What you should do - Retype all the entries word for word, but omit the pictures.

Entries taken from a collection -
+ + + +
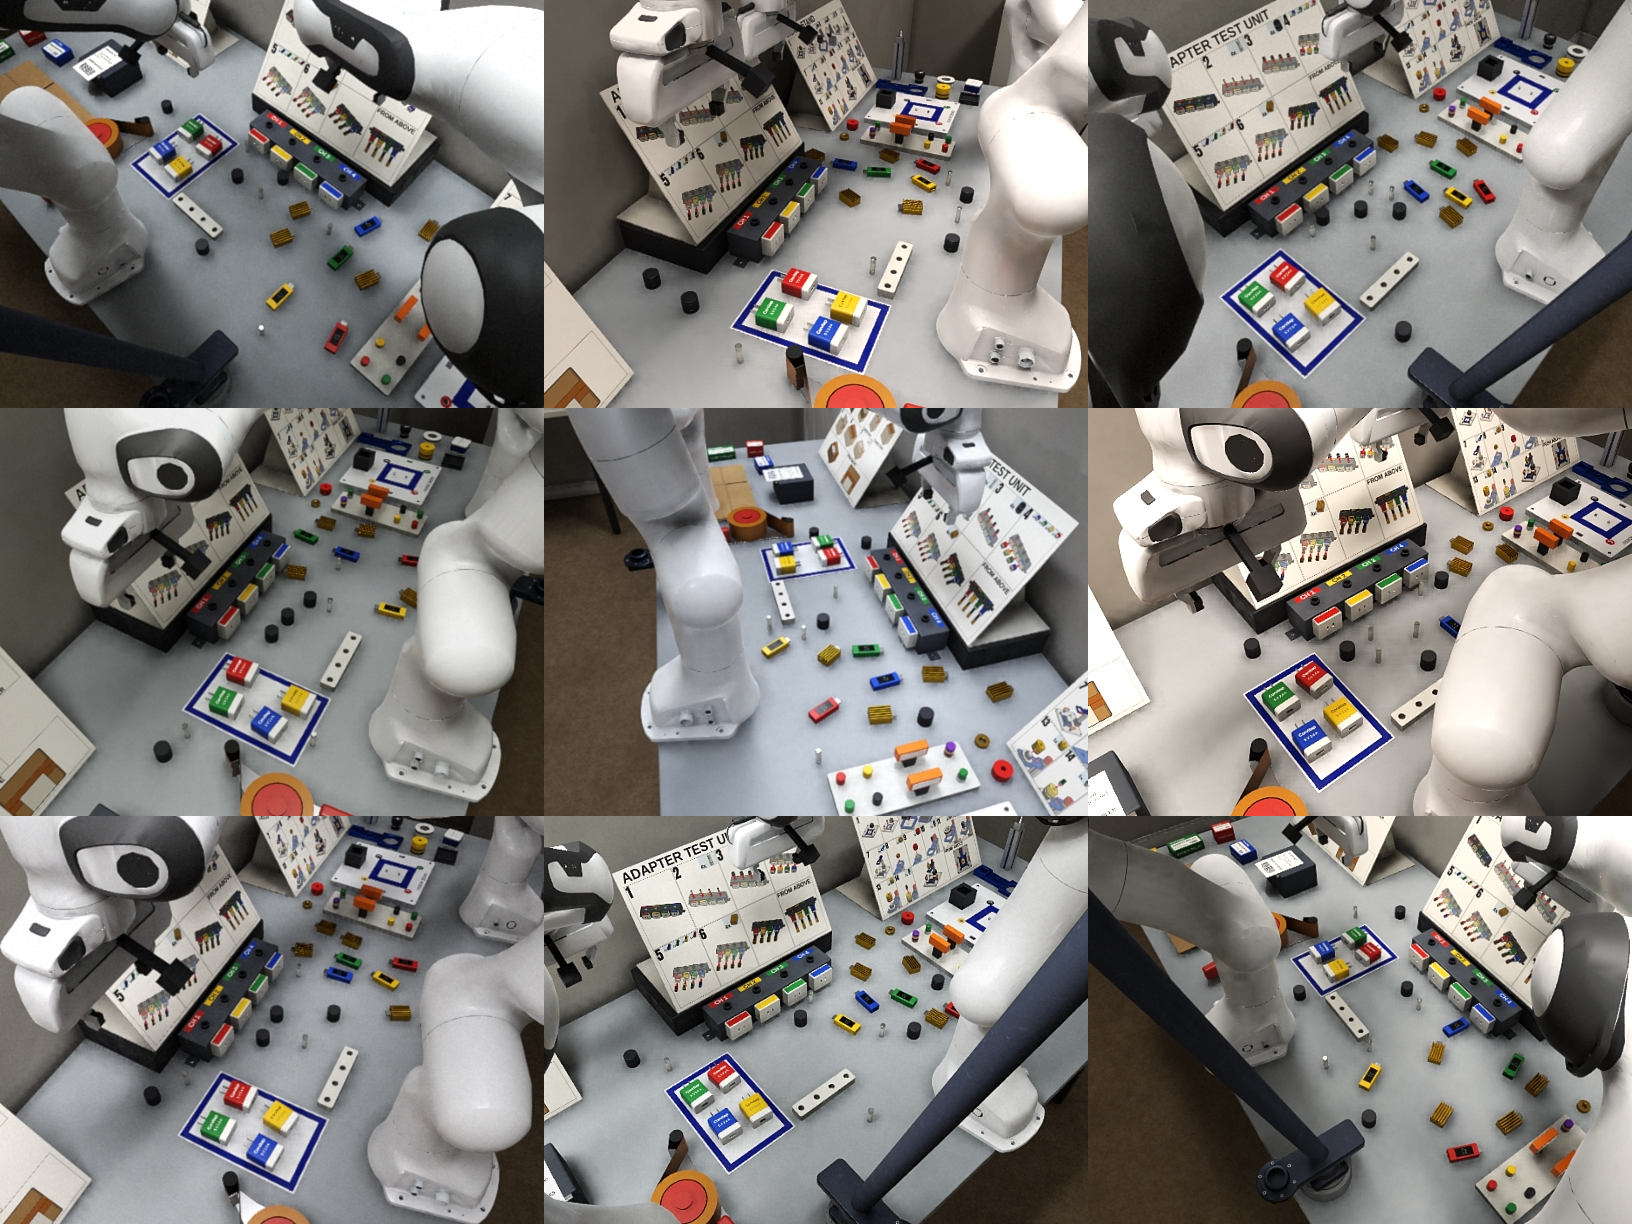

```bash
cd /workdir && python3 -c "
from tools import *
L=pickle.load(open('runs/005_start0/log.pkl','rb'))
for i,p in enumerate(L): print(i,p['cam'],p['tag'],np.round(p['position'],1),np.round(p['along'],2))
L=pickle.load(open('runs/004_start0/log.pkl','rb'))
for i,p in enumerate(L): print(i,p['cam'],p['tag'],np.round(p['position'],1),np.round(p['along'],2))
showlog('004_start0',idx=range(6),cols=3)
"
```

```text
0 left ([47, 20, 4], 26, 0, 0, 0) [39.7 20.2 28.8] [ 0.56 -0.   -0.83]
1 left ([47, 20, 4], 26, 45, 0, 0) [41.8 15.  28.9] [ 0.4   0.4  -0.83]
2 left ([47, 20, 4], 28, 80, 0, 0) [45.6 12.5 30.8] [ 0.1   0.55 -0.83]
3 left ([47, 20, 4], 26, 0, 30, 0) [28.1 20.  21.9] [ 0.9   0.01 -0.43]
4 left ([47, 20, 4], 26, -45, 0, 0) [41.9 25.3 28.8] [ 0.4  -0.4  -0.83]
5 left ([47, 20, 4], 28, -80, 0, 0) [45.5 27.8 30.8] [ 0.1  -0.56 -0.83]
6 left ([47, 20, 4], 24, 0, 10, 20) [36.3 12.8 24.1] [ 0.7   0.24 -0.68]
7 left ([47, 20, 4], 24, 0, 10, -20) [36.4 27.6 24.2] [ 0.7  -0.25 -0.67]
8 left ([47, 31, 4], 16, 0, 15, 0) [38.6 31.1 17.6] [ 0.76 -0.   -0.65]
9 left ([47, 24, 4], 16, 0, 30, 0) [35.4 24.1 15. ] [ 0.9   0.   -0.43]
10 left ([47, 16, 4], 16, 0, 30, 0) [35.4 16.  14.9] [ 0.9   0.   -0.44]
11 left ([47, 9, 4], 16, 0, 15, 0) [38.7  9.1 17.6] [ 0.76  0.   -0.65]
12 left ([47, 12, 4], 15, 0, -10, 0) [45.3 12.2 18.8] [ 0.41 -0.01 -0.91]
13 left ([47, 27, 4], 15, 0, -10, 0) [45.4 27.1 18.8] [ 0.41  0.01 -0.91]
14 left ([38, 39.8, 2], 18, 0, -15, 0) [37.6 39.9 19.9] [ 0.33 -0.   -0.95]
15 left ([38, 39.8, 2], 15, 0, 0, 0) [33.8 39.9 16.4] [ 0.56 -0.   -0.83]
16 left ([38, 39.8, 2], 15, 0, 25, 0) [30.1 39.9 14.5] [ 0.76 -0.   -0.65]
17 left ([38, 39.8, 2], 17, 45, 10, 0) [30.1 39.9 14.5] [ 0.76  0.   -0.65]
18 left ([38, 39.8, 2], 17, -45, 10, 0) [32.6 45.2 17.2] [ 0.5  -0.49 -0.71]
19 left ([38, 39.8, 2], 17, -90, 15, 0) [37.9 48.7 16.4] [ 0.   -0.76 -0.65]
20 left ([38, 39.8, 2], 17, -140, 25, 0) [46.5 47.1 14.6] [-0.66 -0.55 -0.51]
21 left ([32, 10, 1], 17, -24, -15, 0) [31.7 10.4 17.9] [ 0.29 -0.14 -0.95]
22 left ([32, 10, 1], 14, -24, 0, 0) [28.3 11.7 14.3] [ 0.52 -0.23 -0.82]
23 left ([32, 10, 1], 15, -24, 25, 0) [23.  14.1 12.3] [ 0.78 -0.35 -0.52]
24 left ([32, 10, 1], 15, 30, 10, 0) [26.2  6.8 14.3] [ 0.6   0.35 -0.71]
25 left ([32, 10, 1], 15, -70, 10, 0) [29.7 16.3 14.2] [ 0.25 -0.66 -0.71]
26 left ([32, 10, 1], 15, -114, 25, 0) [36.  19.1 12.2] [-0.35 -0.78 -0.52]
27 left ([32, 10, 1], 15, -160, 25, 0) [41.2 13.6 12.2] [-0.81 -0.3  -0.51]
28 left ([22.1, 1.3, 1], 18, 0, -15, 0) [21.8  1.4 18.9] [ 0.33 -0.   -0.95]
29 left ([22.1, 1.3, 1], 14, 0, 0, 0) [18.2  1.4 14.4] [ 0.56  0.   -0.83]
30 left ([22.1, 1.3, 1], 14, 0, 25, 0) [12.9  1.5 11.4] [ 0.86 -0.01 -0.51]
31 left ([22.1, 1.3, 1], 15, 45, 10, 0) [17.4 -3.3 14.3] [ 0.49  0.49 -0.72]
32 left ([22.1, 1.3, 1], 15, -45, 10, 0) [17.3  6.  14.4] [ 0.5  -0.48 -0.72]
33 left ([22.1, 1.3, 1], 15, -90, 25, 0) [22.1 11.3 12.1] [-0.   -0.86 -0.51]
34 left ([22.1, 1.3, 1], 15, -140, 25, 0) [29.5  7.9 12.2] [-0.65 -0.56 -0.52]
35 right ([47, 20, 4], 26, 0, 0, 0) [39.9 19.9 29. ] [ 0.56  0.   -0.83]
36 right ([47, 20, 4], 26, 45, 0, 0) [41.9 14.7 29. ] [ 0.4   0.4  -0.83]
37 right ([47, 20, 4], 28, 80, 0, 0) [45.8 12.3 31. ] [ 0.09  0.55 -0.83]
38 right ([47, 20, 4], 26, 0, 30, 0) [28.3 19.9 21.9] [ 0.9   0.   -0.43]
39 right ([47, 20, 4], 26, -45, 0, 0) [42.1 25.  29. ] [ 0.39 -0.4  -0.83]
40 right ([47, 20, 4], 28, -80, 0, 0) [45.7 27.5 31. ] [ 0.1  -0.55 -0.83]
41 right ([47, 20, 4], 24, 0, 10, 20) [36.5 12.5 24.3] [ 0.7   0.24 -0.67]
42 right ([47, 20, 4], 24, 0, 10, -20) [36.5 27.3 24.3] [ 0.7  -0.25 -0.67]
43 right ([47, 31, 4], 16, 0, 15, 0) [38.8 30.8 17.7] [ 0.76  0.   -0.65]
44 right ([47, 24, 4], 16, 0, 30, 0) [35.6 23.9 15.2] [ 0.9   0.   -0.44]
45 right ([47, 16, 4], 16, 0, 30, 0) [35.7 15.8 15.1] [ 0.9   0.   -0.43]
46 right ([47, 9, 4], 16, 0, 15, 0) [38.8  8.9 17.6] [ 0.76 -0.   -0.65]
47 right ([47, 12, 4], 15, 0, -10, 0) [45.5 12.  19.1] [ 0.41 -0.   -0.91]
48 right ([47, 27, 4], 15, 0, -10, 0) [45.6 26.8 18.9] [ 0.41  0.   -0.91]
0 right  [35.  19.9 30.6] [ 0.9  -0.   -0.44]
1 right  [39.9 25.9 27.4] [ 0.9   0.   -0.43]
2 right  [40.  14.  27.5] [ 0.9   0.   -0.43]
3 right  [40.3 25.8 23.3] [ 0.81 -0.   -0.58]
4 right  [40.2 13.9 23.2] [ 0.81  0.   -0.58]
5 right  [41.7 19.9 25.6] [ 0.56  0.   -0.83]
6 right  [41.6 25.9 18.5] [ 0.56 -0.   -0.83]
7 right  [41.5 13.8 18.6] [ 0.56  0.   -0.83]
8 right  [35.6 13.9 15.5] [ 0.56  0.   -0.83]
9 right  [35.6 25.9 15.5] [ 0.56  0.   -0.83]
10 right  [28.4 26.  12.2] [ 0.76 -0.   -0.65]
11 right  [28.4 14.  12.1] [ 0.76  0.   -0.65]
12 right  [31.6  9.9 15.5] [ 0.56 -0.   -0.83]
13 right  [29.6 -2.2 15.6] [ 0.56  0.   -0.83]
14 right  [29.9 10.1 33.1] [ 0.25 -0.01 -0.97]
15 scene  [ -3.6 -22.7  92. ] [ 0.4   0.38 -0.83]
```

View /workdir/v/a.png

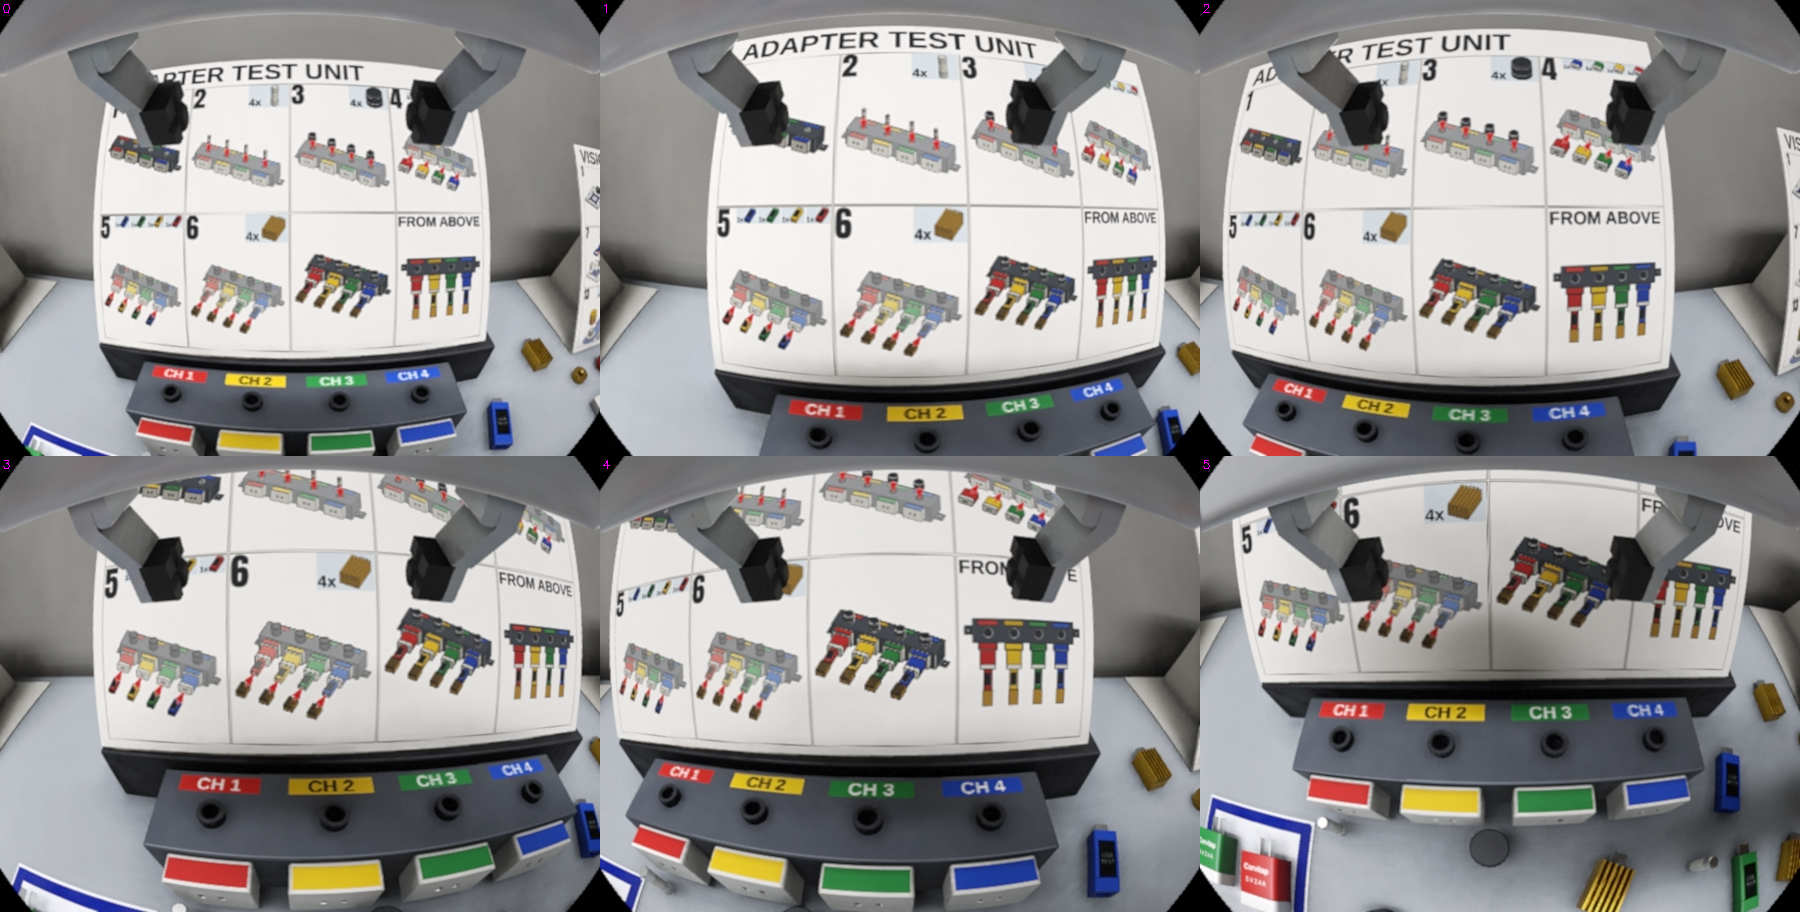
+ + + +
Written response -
```bash
cd /workdir && python3 -c "
from tools import *
L=pickle.load(open('runs/005_start0/log.pkl','rb'))
for i,p in enumerate(L): print(i,p['cam'],p['tag'],np.round(p['position'],1),np.round(p['along'],2))
L=pickle.load(open('runs/004_start0/log.pkl','rb'))
for i,p in enumerate(L): print(i,p['cam'],p['tag'],np.round(p['position'],1),np.round(p['along'],2))
showlog('004_start0',idx=range(6),cols=3)
"
```

```text
0 left ([47, 20, 4], 26, 0, 0, 0) [39.7 20.2 28.8] [ 0.56 -0.   -0.83]
1 left ([47, 20, 4], 26, 45, 0, 0) [41.8 15.  28.9] [ 0.4   0.4  -0.83]
2 left ([47, 20, 4], 28, 80, 0, 0) [45.6 12.5 30.8] [ 0.1   0.55 -0.83]
3 left ([47, 20, 4], 26, 0, 30, 0) [28.1 20.  21.9] [ 0.9   0.01 -0.43]
4 left ([47, 20, 4], 26, -45, 0, 0) [41.9 25.3 28.8] [ 0.4  -0.4  -0.83]
5 left ([47, 20, 4], 28, -80, 0, 0) [45.5 27.8 30.8] [ 0.1  -0.56 -0.83]
6 left ([47, 20, 4], 24, 0, 10, 20) [36.3 12.8 24.1] [ 0.7   0.24 -0.68]
7 left ([47, 20, 4], 24, 0, 10, -20) [36.4 27.6 24.2] [ 0.7  -0.25 -0.67]
8 left ([47, 31, 4], 16, 0, 15, 0) [38.6 31.1 17.6] [ 0.76 -0.   -0.65]
9 left ([47, 24, 4], 16, 0, 30, 0) [35.4 24.1 15. ] [ 0.9   0.   -0.43]
10 left ([47, 16, 4], 16, 0, 30, 0) [35.4 16.  14.9] [ 0.9   0.   -0.44]
11 left ([47, 9, 4], 16, 0, 15, 0) [38.7  9.1 17.6] [ 0.76  0.   -0.65]
12 left ([47, 12, 4], 15, 0, -10, 0) [45.3 12.2 18.8] [ 0.41 -0.01 -0.91]
13 left ([47, 27, 4], 15, 0, -10, 0) [45.4 27.1 18.8] [ 0.41  0.01 -0.91]
14 left ([38, 39.8, 2], 18, 0, -15, 0) [37.6 39.9 19.9] [ 0.33 -0.   -0.95]
15 left ([38, 39.8, 2], 15, 0, 0, 0) [33.8 39.9 16.4] [ 0.56 -0.   -0.83]
16 left ([38, 39.8, 2], 15, 0, 25, 0) [30.1 39.9 14.5] [ 0.76 -0.   -0.65]
17 left ([38, 39.8, 2], 17, 45, 10, 0) [30.1 39.9 14.5] [ 0.76  0.   -0.65]
18 left ([38, 39.8, 2], 17, -45, 10, 0) [32.6 45.2 17.2] [ 0.5  -0.49 -0.71]
19 left ([38, 39.8, 2], 17, -90, 15, 0) [37.9 48.7 16.4] [ 0.   -0.76 -0.65]
20 left ([38, 39.8, 2], 17, -140, 25, 0) [46.5 47.1 14.6] [-0.66 -0.55 -0.51]
21 left ([32, 10, 1], 17, -24, -15, 0) [31.7 10.4 17.9] [ 0.29 -0.14 -0.95]
22 left ([32, 10, 1], 14, -24, 0, 0) [28.3 11.7 14.3] [ 0.52 -0.23 -0.82]
23 left ([32, 10, 1], 15, -24, 25, 0) [23.  14.1 12.3] [ 0.78 -0.35 -0.52]
24 left ([32, 10, 1], 15, 30, 10, 0) [26.2  6.8 14.3] [ 0.6   0.35 -0.71]
25 left ([32, 10, 1], 15, -70, 10, 0) [29.7 16.3 14.2] [ 0.25 -0.66 -0.71]
26 left ([32, 10, 1], 15, -114, 25, 0) [36.  19.1 12.2] [-0.35 -0.78 -0.52]
27 left ([32, 10, 1], 15, -160, 25, 0) [41.2 13.6 12.2] [-0.81 -0.3  -0.51]
28 left ([22.1, 1.3, 1], 18, 0, -15, 0) [21.8  1.4 18.9] [ 0.33 -0.   -0.95]
29 left ([22.1, 1.3, 1], 14, 0, 0, 0) [18.2  1.4 14.4] [ 0.56  0.   -0.83]
30 left ([22.1, 1.3, 1], 14, 0, 25, 0) [12.9  1.5 11.4] [ 0.86 -0.01 -0.51]
31 left ([22.1, 1.3, 1], 15, 45, 10, 0) [17.4 -3.3 14.3] [ 0.49  0.49 -0.72]
32 left ([22.1, 1.3, 1], 15, -45, 10, 0) [17.3  6.  14.4] [ 0.5  -0.48 -0.72]
33 left ([22.1, 1.3, 1], 15, -90, 25, 0) [22.1 11.3 12.1] [-0.   -0.86 -0.51]
34 left ([22.1, 1.3, 1], 15, -140, 25, 0) [29.5  7.9 12.2] [-0.65 -0.56 -0.52]
35 right ([47, 20, 4], 26, 0, 0, 0) [39.9 19.9 29. ] [ 0.56  0.   -0.83]
36 right ([47, 20, 4], 26, 45, 0, 0) [41.9 14.7 29. ] [ 0.4   0.4  -0.83]
37 right ([47, 20, 4], 28, 80, 0, 0) [45.8 12.3 31. ] [ 0.09  0.55 -0.83]
38 right ([47, 20, 4], 26, 0, 30, 0) [28.3 19.9 21.9] [ 0.9   0.   -0.43]
39 right ([47, 20, 4], 26, -45, 0, 0) [42.1 25.  29. ] [ 0.39 -0.4  -0.83]
40 right ([47, 20, 4], 28, -80, 0, 0) [45.7 27.5 31. ] [ 0.1  -0.55 -0.83]
41 right ([47, 20, 4], 24, 0, 10, 20) [36.5 12.5 24.3] [ 0.7   0.24 -0.67]
42 right ([47, 20, 4], 24, 0, 10, -20) [36.5 27.3 24.3] [ 0.7  -0.25 -0.67]
43 right ([47, 31, 4], 16, 0, 15, 0) [38.8 30.8 17.7] [ 0.76  0.   -0.65]
44 right ([47, 24, 4], 16, 0, 30, 0) [35.6 23.9 15.2] [ 0.9   0.   -0.44]
45 right ([47, 16, 4], 16, 0, 30, 0) [35.7 15.8 15.1] [ 0.9   0.   -0.43]
46 right ([47, 9, 4], 16, 0, 15, 0) [38.8  8.9 17.6] [ 0.76 -0.   -0.65]
47 right ([47, 12, 4], 15, 0, -10, 0) [45.5 12.  19.1] [ 0.41 -0.   -0.91]
48 right ([47, 27, 4], 15, 0, -10, 0) [45.6 26.8 18.9] [ 0.41  0.   -0.91]
0 right  [35.  19.9 30.6] [ 0.9  -0.   -0.44]
1 right  [39.9 25.9 27.4] [ 0.9   0.   -0.43]
2 right  [40.  14.  27.5] [ 0.9   0.   -0.43]
3 right  [40.3 25.8 23.3] [ 0.81 -0.   -0.58]
4 right  [40.2 13.9 23.2] [ 0.81  0.   -0.58]
5 right  [41.7 19.9 25.6] [ 0.56  0.   -0.83]
6 right  [41.6 25.9 18.5] [ 0.56 -0.   -0.83]
7 right  [41.5 13.8 18.6] [ 0.56  0.   -0.83]
8 right  [35.6 13.9 15.5] [ 0.56  0.   -0.83]
9 right  [35.6 25.9 15.5] [ 0.56  0.   -0.83]
10 right  [28.4 26.  12.2] [ 0.76 -0.   -0.65]
11 right  [28.4 14.  12.1] [ 0.76  0.   -0.65]
12 right  [31.6  9.9 15.5] [ 0.56 -0.   -0.83]
13 right  [29.6 -2.2 15.6] [ 0.56  0.   -0.83]
14 right  [29.9 10.1 33.1] [ 0.25 -0.01 -0.97]
15 scene  [ -3.6 -22.7  92. ] [ 0.4   0.38 -0.83]
```

View /workdir/v/a.png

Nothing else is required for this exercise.